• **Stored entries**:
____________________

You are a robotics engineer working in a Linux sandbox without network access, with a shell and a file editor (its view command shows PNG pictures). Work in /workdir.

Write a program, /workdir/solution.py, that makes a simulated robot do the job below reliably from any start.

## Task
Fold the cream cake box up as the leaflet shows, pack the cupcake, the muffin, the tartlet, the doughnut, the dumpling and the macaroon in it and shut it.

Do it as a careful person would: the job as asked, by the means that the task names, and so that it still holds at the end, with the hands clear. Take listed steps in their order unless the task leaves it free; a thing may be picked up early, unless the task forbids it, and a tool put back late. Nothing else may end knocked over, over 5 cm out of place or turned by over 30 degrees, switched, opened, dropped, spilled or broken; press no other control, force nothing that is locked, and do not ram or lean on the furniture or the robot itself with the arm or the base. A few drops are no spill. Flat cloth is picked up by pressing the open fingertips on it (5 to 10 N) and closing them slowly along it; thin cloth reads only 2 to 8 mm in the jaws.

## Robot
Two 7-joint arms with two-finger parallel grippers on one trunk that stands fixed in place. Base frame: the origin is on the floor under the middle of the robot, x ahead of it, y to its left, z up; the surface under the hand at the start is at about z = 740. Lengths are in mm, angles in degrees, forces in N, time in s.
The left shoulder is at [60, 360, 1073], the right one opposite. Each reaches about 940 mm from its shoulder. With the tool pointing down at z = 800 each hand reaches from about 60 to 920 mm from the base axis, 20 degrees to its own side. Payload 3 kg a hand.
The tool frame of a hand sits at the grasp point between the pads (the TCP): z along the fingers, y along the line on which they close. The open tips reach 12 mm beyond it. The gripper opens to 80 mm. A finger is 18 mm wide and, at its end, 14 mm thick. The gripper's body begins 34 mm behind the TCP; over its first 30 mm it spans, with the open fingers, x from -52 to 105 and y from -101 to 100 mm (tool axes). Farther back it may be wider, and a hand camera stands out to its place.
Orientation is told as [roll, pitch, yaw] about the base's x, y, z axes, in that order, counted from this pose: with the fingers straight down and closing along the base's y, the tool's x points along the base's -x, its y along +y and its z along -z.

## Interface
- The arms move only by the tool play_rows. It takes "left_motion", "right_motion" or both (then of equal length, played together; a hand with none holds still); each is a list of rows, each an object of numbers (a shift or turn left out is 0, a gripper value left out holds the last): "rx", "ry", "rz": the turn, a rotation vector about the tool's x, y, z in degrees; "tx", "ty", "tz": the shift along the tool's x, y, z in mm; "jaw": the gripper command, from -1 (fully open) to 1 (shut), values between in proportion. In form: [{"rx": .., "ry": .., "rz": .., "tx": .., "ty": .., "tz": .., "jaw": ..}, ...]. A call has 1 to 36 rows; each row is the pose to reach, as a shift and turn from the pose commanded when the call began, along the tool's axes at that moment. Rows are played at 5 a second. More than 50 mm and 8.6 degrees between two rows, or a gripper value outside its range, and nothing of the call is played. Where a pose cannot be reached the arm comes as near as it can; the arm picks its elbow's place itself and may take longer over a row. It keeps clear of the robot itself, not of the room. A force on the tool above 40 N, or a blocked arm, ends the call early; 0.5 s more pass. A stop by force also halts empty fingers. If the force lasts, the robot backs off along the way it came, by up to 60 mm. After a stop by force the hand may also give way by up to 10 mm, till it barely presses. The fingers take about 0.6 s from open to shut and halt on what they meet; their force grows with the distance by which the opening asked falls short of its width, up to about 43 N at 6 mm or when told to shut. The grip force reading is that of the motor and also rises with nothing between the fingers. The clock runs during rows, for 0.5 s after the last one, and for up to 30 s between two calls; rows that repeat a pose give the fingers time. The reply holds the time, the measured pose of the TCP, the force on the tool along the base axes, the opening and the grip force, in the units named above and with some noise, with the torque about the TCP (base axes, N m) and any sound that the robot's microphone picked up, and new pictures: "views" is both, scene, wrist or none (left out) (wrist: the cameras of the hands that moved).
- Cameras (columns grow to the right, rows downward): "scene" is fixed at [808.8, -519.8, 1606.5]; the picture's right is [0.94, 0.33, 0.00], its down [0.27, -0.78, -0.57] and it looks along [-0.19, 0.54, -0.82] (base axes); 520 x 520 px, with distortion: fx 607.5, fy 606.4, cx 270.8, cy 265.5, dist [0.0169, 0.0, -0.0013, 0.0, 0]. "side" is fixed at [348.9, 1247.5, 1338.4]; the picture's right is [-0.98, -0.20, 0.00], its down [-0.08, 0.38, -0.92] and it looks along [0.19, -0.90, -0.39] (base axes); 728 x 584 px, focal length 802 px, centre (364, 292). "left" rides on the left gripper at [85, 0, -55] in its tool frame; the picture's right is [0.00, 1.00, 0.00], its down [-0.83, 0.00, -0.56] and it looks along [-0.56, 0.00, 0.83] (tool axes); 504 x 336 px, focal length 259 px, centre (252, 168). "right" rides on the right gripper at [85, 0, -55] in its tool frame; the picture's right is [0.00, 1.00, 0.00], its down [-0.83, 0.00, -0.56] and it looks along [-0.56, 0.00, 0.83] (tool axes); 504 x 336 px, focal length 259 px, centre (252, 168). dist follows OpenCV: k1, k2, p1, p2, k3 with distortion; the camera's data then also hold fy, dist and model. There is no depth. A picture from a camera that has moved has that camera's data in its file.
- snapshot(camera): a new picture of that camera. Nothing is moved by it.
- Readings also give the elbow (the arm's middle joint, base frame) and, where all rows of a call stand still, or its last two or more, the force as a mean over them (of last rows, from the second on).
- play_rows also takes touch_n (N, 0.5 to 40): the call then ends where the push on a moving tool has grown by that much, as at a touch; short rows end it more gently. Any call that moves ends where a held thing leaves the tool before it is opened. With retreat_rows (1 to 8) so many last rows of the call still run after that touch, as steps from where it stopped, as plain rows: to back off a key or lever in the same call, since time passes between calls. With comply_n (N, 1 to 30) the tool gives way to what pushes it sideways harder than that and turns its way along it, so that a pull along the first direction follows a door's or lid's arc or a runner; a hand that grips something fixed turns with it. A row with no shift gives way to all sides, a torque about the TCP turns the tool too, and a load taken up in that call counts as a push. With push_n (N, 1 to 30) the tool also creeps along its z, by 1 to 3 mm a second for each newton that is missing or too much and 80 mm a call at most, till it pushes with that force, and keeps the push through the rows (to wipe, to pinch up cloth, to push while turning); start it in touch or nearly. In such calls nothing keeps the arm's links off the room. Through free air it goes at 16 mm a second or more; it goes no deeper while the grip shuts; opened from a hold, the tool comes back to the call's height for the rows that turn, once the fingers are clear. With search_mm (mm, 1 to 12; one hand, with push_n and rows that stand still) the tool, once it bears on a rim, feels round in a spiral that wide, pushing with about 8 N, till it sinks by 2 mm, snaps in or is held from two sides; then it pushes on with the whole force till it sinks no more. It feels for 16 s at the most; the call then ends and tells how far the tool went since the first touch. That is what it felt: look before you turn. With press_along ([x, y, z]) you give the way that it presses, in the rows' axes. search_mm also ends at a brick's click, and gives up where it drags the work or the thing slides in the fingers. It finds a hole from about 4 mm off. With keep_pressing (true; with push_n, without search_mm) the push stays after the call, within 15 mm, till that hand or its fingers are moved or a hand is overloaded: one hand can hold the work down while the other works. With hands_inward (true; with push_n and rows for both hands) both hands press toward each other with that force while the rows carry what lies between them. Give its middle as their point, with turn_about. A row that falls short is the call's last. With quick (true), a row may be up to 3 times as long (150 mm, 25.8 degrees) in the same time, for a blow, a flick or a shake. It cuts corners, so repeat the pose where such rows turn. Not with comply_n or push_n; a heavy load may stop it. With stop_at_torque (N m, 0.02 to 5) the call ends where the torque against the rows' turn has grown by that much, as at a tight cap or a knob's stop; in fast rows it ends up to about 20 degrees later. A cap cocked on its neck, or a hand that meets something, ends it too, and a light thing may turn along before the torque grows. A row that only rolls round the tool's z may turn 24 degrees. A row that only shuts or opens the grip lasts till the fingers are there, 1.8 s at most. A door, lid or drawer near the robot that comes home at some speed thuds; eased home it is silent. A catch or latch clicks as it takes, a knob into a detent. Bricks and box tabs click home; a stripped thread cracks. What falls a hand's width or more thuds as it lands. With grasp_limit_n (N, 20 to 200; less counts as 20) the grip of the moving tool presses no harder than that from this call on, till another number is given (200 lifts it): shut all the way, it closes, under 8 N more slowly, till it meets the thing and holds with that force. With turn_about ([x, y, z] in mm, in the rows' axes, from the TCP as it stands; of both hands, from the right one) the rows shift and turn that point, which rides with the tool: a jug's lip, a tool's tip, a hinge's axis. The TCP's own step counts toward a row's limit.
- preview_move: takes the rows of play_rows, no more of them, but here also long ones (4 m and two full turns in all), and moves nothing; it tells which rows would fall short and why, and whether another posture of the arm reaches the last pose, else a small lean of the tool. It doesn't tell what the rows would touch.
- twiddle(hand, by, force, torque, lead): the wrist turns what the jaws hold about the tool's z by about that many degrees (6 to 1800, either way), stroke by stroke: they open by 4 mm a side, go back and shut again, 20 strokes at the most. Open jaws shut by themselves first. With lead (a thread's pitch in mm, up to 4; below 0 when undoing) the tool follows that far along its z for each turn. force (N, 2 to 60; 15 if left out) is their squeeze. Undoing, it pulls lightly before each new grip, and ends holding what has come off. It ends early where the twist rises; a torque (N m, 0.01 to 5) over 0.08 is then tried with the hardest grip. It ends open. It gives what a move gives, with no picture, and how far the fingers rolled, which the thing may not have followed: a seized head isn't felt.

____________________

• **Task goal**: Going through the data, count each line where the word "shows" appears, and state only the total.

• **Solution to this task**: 2